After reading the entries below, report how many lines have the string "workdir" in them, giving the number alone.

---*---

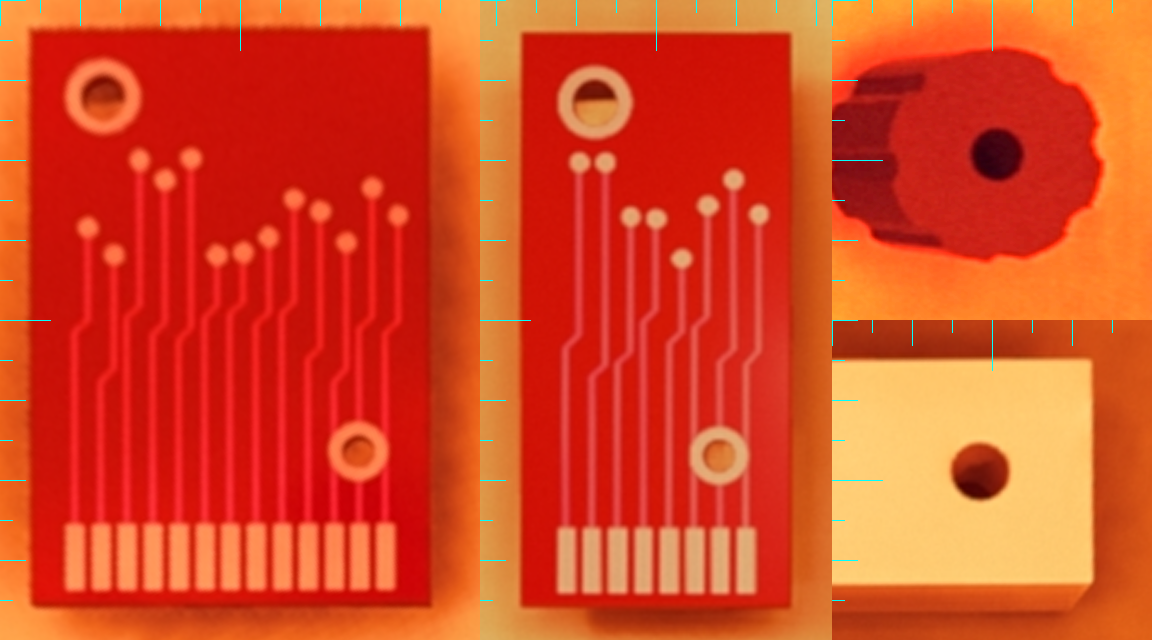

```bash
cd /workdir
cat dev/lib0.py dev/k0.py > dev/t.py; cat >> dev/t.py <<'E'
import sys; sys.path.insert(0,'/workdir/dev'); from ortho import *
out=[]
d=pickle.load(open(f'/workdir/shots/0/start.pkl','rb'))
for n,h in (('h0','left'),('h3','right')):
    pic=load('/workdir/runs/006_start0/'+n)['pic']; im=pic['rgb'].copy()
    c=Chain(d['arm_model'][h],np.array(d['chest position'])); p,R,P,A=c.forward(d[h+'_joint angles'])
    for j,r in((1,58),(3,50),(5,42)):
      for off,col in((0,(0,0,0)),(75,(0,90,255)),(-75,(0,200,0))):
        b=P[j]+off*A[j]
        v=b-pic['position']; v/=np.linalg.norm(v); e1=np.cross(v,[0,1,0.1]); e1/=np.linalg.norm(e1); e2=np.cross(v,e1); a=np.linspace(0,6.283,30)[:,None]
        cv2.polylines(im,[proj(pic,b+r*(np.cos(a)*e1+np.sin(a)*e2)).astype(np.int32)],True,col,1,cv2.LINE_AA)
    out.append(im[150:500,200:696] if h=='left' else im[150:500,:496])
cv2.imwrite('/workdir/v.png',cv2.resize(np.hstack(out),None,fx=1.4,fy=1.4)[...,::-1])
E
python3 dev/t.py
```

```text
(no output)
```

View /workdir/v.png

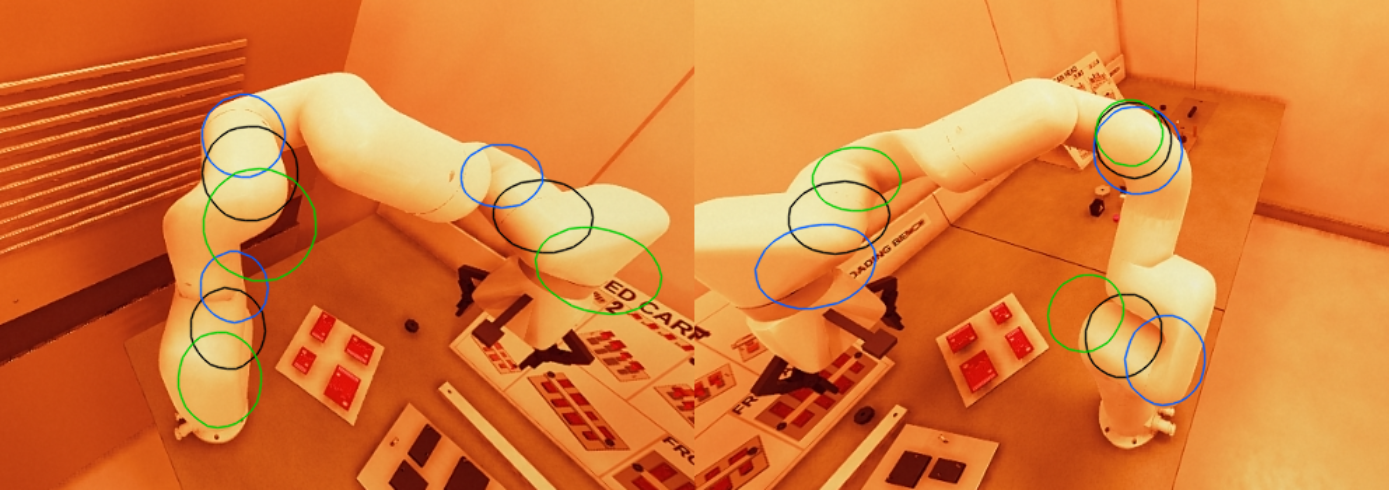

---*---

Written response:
6